Die drei auf “Beileid“ enthaltenen Stücke grummeln in bester und bekannter BOHREN-Manier, wäre – ja wäre da nicht das WARLOCK-Cover “Catch My Heart“ enthalten. Wer das Original der Mannen um Frontfrau Doro Pesch kennt, traut seinen Ohren kaum. Die Stelle am Mikrophon wurde für den Ipecac-Chef und FANTOMAS/ MR. BUNGLE/ TOMAHAWK/ PEEPING TOM-Kopf Mike Patton frei geräumt. Pattons Fertigkeiten in den Kategorien Diktion und Intonation sind selbst an dessen grauen Tagen nicht weniger als applauswürdig. Seine gekonnte Verwendung der Gesangsregister zeitigt bei “Catch My Heart“ ein Ergebnis, welches den Hörer ungläubig staunen lässt. Die von der Band scheinbar stehenden Töne begleitet er punktgenau und verdoppelt somit den Eindruck des tief durchdringenden Spiels. Langsamkeit ist die Untertreibung des Jahres, vergleichbar ist diese Form nur mit Außermusikalischem. BOHREN spielen dabei jeden Ton komplett aus, erst in dessen Nachhall erklingt der nächste.
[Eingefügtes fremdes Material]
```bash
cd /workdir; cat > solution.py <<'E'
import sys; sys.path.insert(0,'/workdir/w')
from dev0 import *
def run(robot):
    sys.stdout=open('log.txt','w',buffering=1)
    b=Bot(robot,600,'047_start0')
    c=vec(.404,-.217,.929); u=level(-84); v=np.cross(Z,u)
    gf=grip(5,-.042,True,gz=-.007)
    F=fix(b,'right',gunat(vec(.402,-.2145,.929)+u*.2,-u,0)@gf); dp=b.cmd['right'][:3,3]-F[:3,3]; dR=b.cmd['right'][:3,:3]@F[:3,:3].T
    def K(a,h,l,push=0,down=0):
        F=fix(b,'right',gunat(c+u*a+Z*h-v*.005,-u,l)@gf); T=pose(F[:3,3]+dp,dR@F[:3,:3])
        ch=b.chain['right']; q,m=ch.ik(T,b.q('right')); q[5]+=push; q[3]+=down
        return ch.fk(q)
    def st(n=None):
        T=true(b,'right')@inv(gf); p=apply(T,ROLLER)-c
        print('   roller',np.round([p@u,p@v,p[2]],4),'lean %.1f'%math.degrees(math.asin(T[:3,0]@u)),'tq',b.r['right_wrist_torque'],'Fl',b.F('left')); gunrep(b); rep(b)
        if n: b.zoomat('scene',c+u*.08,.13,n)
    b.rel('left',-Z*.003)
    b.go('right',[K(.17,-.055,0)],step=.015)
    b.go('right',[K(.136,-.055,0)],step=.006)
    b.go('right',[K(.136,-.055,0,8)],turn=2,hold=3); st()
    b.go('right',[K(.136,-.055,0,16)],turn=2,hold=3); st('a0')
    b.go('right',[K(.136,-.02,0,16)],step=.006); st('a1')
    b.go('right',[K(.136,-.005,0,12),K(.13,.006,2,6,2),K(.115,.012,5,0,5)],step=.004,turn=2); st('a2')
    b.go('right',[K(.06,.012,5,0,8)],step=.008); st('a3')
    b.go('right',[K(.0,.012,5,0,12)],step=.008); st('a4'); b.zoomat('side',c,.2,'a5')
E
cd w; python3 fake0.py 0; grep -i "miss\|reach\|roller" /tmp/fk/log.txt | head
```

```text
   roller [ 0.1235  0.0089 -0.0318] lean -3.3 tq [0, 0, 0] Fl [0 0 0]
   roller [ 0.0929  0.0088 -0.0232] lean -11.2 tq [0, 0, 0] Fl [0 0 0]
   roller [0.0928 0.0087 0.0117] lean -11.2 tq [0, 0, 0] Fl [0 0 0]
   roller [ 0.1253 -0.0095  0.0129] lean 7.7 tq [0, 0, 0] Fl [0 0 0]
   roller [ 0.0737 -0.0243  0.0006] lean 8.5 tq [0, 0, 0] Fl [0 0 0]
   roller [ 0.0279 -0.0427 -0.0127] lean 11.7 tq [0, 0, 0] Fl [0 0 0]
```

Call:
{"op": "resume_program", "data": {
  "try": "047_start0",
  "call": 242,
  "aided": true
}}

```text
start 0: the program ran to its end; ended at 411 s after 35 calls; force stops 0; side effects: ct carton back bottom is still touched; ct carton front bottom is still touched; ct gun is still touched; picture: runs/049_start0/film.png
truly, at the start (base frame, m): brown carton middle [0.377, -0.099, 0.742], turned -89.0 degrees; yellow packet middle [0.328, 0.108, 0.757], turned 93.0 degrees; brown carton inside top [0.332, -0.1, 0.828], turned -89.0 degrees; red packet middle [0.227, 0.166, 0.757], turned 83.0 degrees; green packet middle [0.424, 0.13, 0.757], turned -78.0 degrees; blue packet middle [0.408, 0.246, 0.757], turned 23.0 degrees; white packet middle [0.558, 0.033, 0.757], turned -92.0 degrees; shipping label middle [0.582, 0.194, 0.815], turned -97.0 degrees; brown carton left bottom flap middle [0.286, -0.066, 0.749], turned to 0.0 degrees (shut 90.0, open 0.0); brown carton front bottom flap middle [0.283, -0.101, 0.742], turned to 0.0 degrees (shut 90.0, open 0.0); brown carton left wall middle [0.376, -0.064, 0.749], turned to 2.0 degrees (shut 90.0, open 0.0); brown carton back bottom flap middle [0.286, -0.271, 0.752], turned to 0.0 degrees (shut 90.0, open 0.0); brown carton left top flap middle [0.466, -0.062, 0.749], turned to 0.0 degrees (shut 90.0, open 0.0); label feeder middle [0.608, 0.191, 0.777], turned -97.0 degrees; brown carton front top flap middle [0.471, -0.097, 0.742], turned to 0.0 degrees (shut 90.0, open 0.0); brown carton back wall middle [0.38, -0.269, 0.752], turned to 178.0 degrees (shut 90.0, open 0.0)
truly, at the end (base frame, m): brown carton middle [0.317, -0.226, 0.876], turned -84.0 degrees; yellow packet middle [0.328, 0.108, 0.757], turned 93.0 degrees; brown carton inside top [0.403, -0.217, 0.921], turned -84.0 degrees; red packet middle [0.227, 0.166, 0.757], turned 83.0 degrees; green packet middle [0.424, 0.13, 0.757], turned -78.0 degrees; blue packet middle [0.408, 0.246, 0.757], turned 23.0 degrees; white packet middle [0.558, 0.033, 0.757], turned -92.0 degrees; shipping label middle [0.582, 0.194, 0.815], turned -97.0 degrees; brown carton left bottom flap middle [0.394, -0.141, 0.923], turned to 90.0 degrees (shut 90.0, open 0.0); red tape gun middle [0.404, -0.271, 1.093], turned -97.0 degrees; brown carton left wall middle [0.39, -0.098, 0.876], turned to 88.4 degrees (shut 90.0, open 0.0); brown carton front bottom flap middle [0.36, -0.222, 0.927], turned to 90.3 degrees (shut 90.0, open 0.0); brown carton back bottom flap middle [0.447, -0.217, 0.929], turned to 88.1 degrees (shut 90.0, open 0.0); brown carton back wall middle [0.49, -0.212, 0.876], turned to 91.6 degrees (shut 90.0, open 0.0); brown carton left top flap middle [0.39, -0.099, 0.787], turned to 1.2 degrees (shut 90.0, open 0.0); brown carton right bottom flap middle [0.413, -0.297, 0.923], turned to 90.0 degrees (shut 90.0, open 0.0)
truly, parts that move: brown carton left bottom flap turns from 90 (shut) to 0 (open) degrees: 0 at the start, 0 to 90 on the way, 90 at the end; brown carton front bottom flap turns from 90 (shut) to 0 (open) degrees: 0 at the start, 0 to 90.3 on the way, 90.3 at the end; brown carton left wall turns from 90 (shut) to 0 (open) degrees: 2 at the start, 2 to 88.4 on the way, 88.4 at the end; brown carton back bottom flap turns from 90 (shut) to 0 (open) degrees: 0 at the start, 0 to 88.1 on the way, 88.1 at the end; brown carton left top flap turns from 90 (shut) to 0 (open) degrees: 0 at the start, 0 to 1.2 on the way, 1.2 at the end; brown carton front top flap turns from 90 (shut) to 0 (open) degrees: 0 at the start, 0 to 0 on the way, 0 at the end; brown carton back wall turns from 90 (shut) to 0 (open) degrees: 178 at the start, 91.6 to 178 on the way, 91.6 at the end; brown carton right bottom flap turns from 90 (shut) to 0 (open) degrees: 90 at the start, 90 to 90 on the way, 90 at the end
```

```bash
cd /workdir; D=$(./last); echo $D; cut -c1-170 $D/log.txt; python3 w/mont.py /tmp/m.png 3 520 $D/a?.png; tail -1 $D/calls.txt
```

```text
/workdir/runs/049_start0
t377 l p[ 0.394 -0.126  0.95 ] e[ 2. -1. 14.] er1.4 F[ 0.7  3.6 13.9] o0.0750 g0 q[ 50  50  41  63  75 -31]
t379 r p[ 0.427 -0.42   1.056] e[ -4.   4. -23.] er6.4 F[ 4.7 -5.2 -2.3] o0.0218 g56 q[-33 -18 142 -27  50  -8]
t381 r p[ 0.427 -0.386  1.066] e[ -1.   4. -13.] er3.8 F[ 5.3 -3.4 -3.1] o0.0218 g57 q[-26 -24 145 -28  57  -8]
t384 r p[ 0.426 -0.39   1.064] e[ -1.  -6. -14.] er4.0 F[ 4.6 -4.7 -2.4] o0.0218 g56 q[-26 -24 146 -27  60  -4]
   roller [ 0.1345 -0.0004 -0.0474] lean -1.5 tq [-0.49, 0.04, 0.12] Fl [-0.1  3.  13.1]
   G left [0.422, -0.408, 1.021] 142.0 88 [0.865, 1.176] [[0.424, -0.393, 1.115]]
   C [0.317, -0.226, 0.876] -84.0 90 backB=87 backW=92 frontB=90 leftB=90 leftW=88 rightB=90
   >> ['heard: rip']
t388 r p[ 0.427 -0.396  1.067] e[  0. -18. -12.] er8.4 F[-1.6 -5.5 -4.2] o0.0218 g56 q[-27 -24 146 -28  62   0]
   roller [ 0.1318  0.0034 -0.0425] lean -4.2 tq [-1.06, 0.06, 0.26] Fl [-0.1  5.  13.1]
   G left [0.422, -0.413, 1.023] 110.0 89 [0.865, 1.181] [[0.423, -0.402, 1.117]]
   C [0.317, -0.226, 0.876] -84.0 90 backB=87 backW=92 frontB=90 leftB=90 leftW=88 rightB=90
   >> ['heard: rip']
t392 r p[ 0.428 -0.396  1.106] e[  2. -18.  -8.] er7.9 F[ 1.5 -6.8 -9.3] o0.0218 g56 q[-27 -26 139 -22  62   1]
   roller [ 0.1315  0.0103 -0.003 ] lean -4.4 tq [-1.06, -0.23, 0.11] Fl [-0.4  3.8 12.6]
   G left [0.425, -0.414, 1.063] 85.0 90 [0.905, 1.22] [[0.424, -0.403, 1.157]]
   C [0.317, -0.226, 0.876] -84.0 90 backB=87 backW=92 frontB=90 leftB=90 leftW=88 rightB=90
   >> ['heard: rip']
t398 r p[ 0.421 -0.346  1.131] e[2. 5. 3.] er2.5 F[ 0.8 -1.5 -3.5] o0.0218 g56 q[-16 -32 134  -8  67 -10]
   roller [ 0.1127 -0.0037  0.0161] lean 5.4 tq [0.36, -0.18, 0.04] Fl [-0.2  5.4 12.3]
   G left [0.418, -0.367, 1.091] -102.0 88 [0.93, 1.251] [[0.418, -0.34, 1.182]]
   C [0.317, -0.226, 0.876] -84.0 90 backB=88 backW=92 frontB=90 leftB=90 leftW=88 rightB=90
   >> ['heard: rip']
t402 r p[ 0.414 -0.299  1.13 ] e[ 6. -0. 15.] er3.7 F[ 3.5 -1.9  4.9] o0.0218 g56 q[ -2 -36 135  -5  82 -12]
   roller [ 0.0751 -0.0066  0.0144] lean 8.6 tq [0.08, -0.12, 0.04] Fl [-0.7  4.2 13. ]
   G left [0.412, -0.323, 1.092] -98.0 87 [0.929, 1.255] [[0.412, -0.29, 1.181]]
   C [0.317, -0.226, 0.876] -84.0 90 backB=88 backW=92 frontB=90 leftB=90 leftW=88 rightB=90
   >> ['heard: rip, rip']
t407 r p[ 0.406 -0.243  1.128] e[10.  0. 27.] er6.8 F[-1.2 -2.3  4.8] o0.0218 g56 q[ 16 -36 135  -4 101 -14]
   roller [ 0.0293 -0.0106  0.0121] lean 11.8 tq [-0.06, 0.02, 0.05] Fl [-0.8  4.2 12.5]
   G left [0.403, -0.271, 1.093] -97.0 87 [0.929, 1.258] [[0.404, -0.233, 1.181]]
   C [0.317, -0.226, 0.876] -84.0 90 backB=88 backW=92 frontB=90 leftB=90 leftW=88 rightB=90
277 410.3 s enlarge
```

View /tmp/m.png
Larghissimo! Grave! Largo! Und natürlich Adagio, Adagio, Adagio! Erscheint unsere Zeit oft ohne Rast, ist das, was BOHREN aus den Lautsprechern schweben lassen als vollkommen hastlos zu bezeichnen. Graduell entwickeln sie die scheinbar stehenden Töne. Gemachsam baut sich einer Nebelfront gleich jedes Stück auf. Gleichsam könnten die Veröffentlichungen der vier Mühlheimer auch als Seelenpinsel beschrieben werden. Sie laben und kitzeln das Empfindungsleben des Hörers, und sollten als Rezept gegen den Gemütsinfakt verschrieben werden.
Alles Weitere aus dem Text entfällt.